Davide Tabarelli, lei presiede Nomisma Energia, società indipendente di ricerca sull’energia e l’ambiente. È trascorso un anno dall’invasione russa dell’Ucraina. Dal punto di vista delle politiche energetiche, quale impatto ha avuto il conflitto sul nostro Paese e sul Mezzogiorno in particolare?
«In un anno di crisi, l’Italia si è vista travolta da un aumento delle bollette energetiche come nessun altro Paese in Europa.
Approvvigionamento energetico: ci siamo scoperti fragili, tanto a livello nazionale che a livello europeo, dove la transizione energetica è stata immaginata e costruita concentrandosi soprattutto sull’impatto ambientale e molto meno sulle risorse disponibili e necessarie a sostenere l’economia. Condivide l’analisi?
«Sì, abbiamo lavorato molto alla transizione ambientale, mettendo al primo posto la necessaria riduzione dei livelli di anidride carbonica e lo sviluppo delle fonti rinnovabili e ci siamo un po’ dimenticati della sicurezza e del fatto che, così facendo, stavamo aumentando le importazioni di gas soprattutto dalla Russia, dalla quale poi ci siamo ritrovati a essere dipendenti per il 40% dei nostri consumi. Questo canale è stato “tagliato” ed è stato inevitabile che i prezzi aumentassero. Da qui occorre fare tesoro dell’esperienza e riportare al centro delle politiche di transizione non solo l’ambiente, che pure resta fra gli obiettivi prioritari, ma anche la sicurezza e la competitività del sistema economico».
Proprio in questi giorni si paventa un inasprimento del conflitto. Quali conseguenze potrebbe avere uno scenario di questo tipo?
«Avremmo un ulteriore taglio delle forniture dalla Russia, un peggioramento delle esportazioni di petrolio, perché la Russia esporta tantissimo petrolio in tutto il mondo. Per ora, nonostante i timori, non è cambiato nulla sull’import di petrolio e il prodotto è rimasto disponibile in grandi quantità. Anzi, paradossalmente i prezzi della benzina alla pompa, nonostante la confusione di inizio anno, sono molto stabili. Ma se il conflitto si allargasse, se ci fosse un inasprimento come si teme, allora ci troveremmo a fronteggiare un numero maggiori di criticità, tanto sul prezzo del petrolio che su quello del gas, che conoscerebbe una nuova fase di tensioni e aumenti».

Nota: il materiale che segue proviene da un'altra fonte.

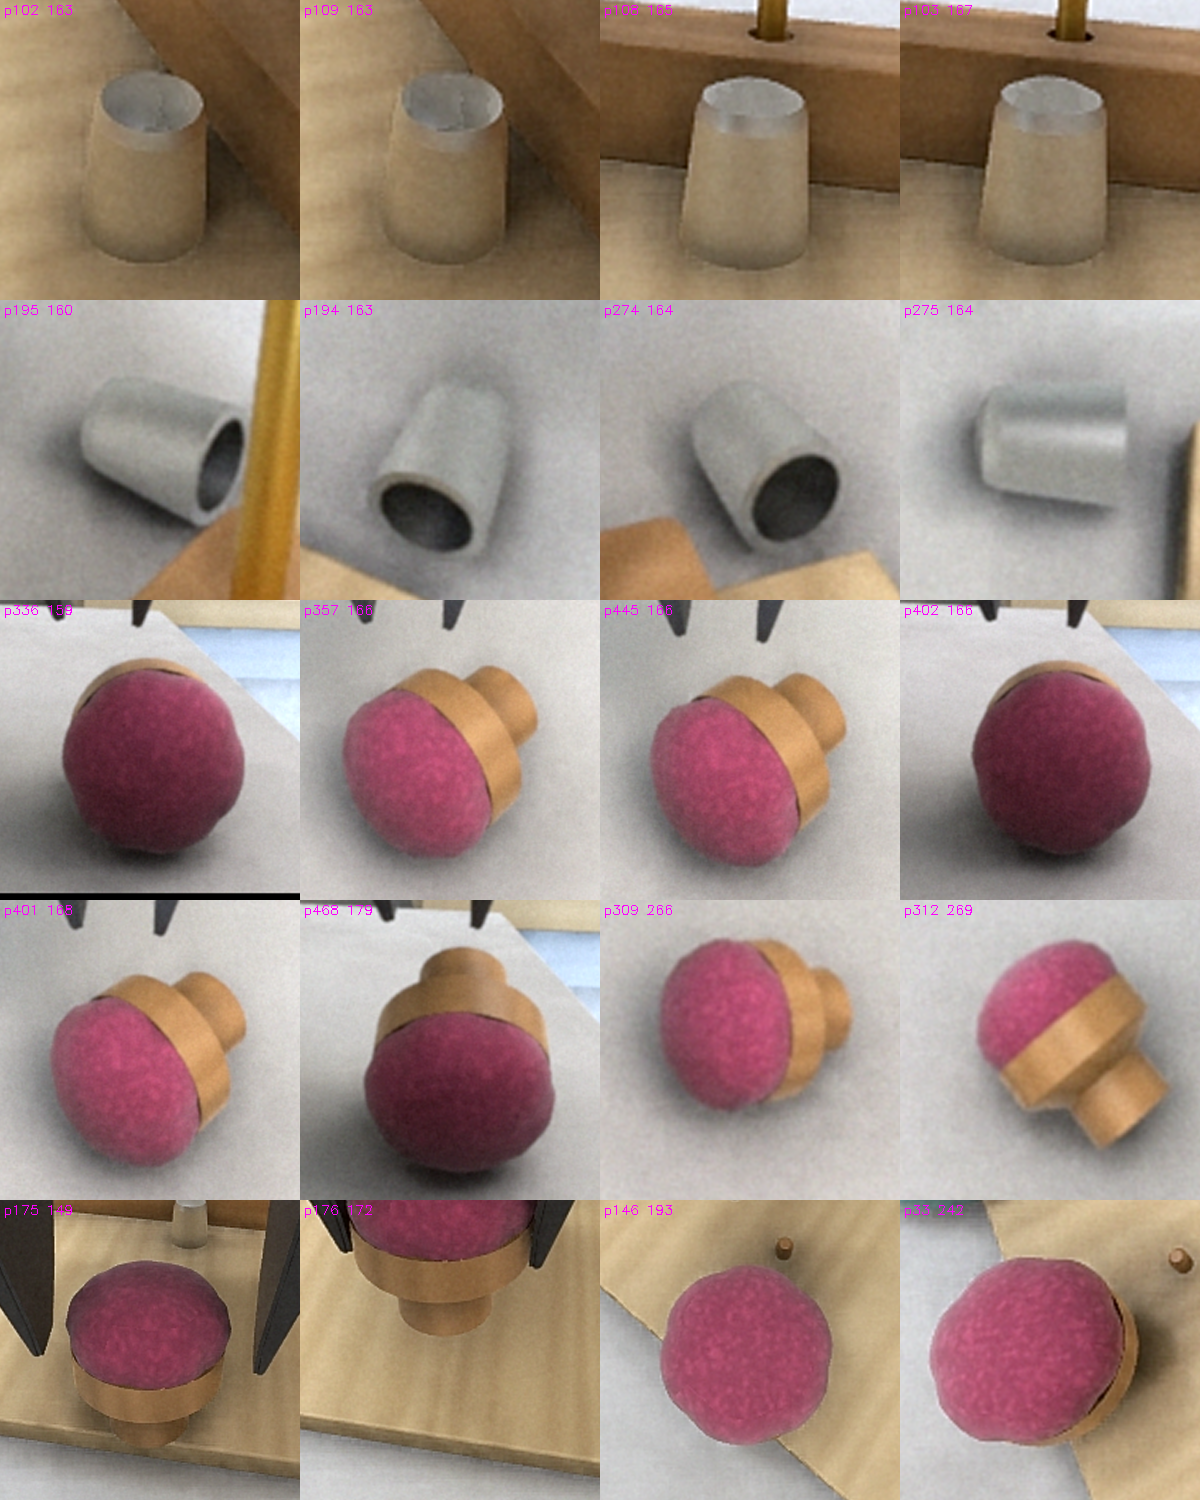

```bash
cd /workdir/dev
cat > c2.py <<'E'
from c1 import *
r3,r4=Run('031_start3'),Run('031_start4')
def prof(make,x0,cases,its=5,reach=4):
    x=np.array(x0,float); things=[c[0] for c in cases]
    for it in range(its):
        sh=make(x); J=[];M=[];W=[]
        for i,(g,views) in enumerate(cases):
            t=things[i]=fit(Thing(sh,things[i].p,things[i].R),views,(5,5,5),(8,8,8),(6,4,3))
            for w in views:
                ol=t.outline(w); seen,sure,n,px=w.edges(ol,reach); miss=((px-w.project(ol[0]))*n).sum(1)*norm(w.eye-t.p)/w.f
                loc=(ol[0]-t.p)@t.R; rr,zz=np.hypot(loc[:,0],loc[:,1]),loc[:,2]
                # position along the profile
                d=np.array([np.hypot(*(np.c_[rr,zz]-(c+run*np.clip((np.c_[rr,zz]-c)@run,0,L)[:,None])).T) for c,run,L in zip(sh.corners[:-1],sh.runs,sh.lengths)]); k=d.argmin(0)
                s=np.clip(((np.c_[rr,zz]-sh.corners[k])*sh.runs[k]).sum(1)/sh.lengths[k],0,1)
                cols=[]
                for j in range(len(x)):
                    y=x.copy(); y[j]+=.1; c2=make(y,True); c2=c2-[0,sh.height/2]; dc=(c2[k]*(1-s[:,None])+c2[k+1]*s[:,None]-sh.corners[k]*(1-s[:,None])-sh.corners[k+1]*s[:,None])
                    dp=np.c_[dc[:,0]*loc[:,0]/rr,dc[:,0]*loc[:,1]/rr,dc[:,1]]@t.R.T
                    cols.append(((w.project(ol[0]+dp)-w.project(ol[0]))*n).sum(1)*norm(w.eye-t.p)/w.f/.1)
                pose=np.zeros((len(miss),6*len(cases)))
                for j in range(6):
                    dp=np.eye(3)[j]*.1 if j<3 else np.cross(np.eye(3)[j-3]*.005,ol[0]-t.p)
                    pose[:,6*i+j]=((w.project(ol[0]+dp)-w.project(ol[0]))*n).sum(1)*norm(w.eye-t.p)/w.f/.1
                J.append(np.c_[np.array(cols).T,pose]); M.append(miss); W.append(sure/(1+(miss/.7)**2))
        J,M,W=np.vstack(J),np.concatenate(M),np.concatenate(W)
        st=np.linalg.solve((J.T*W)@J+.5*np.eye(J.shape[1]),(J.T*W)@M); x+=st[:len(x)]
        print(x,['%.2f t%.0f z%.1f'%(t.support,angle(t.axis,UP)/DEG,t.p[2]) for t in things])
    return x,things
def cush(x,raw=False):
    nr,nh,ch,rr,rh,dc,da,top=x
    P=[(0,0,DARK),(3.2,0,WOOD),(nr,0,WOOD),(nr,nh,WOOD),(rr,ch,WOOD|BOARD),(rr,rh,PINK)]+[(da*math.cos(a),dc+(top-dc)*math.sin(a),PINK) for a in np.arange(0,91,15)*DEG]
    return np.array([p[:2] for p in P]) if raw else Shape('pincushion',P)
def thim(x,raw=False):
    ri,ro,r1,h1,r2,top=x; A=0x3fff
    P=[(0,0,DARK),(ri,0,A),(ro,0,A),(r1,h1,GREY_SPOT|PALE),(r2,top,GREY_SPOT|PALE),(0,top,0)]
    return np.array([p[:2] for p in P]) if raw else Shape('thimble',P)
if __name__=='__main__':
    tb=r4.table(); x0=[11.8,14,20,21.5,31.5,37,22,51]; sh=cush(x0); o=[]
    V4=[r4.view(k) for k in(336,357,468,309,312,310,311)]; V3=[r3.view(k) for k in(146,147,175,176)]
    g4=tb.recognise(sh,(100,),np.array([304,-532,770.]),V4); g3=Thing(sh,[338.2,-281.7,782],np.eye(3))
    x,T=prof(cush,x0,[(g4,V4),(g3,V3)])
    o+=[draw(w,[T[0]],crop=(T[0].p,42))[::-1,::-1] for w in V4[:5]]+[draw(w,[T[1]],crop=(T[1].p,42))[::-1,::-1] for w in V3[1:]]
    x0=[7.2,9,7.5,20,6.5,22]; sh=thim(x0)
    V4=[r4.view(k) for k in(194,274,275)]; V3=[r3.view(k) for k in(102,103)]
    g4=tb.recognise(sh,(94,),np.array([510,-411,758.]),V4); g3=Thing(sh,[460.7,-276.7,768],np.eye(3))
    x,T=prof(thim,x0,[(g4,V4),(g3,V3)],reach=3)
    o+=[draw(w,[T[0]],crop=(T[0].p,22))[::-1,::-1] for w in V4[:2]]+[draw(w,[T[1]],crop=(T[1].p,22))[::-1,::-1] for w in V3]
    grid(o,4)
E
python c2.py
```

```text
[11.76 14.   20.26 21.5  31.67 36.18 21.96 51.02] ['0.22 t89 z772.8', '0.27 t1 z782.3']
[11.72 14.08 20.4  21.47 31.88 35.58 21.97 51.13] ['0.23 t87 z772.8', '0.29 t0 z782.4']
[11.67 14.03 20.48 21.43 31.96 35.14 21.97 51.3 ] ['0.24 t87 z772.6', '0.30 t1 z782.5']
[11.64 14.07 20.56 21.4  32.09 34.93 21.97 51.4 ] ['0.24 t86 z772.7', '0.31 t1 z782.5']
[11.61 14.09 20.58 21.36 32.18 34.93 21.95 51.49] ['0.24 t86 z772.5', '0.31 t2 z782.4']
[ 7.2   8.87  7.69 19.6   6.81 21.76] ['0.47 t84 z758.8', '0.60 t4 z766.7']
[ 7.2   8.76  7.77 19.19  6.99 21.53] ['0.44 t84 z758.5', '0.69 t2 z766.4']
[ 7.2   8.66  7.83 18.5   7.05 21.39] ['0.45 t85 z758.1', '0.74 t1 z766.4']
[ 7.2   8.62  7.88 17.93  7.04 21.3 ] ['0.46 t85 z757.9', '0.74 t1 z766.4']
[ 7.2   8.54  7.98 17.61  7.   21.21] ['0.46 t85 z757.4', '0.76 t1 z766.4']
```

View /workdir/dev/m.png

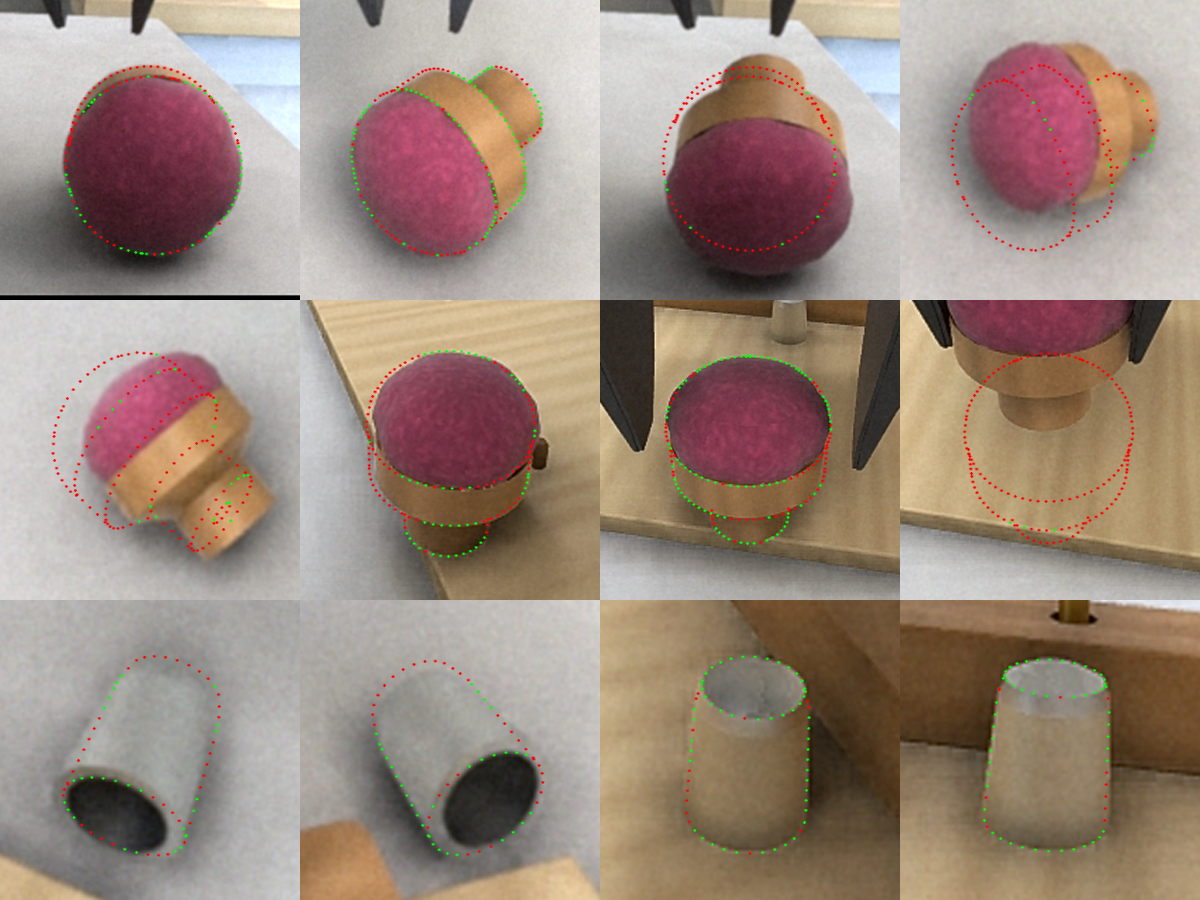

«Le bollette stanno scendendo perché il prezzo del gas è crollato a 50 euro per MegaWatt/ora, dopo aver raggiunto, in agosto, la cifra record di 350 euro per MegaWatt/ora. Ma va detto che 50 euro è sempre più del doppio delle medie di lungo termine, quasi cinque volte il prezzo che pagano gli Stati Uniti. Per i primi di marzo dobbiamo aspettarci un forte contenimento delle bollette del gas: sarà annunciata una riduzione di circa il 17-20%. Poi da aprile a giugno ci sarà anche la riduzione del 20-25% sulle bollette dell’energia elettrica. Nonostante questo, parliamo di valori che restano comunque superiori del 40% a quelli registrati non prima del conflitto fra Russia e Ucraina, ma prima della pandemia del 2020. Il cambiamento profondo al quale stiamo assistendo comincia da lì».